Qu'est-ce qu'un zero-day ?
Le terme zero-day (ou jour zéro) désigne une vulnérabilité exploitée avant que l'éditeur du logiciel n'en ait connaissance ou n'ait pu publier un correctif. Le nom vient de là : au moment de l'attaque, les défenseurs disposent de zéro jour d'avance pour réagir.
On distingue la vulnérabilité zero-day (la faille elle-même), l'exploit zero-day (le code qui en tire parti) et l'attaque zero-day (son utilisation réelle contre une cible). Ces failles sont recherchées, échangées et parfois vendues à prix fort sur des marchés spécialisés.
Pourquoi c'est important pour votre organisation
Un zero-day contourne par définition les défenses fondées sur la connaissance préalable de la menace, comme les signatures antivirus ou les listes de correctifs.
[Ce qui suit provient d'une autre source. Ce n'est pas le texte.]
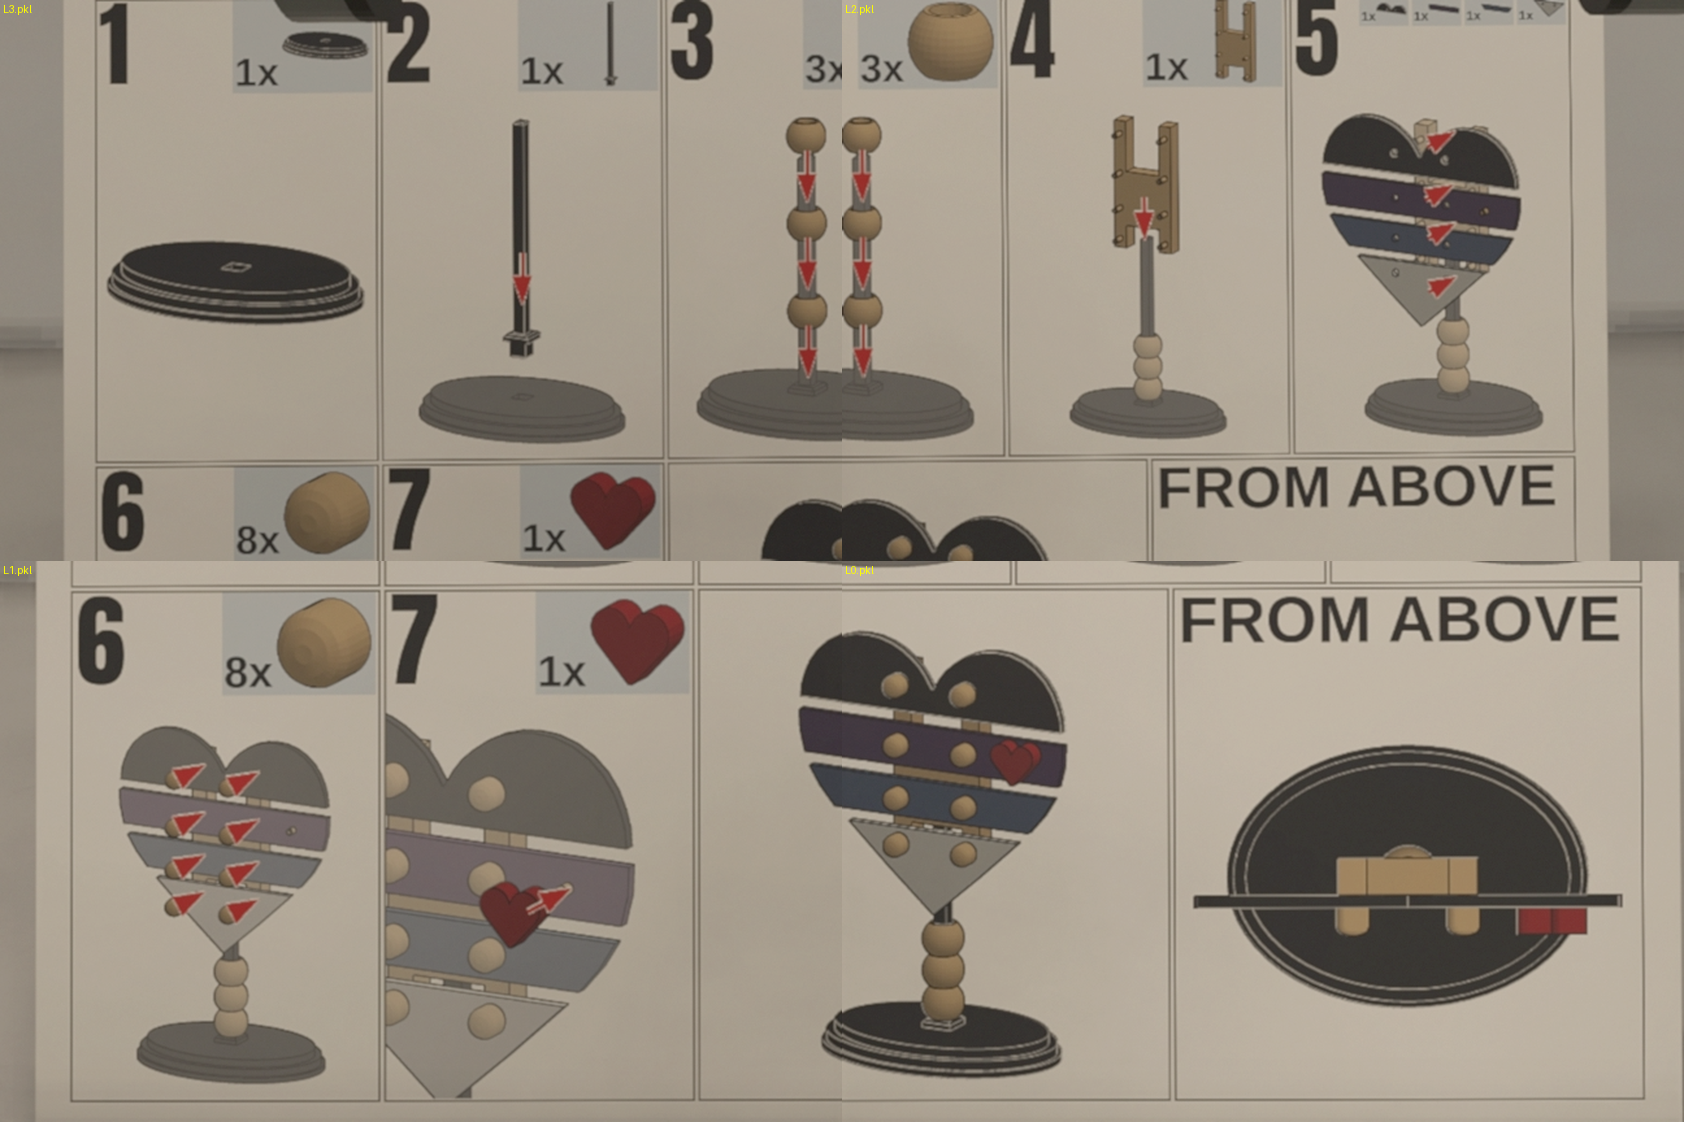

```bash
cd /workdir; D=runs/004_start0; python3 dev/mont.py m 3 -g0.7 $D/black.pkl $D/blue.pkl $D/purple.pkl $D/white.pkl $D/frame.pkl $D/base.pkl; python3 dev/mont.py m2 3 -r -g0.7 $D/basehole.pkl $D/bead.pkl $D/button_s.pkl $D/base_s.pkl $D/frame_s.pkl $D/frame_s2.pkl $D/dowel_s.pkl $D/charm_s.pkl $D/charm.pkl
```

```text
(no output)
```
C'est ce qui le rend redoutable et prisé des attaquants les plus avancés.
L'enjeu se déplace donc vers la rapidité de réaction : dès qu'une exploitation devient publique, une course s'engage entre le déploiement du correctif d'un côté et l'exploitation de masse de l'autre. Les organisations lentes à réagir se retrouvent exposées pendant la fenêtre la plus dangereuse.
Comment réduire le risque zero-day
- Réduire la surface d'attaque : moins d'actifs exposés, moins de portes d'entrée.
- Défense en profondeur : segmentation, moindre privilège, isolation des systèmes critiques.
- Détection comportementale : repérer l'activité anormale plutôt que des signatures connues.
- Réaction rapide : un processus capable de déployer un correctif d'urgence en heures, pas en semaines.
Où les organisations pèchent le plus souvent
Beaucoup surinvestissent dans la peur du zero-day tout en négligeant les vulnérabilités connues et non corrigées, qui causent en réalité la majorité des compromissions. L'autre écueil est l'absence de plan de réaction d'urgence : quand un zero-day devient public, il est trop tard pour improviser un processus de correctif accéléré.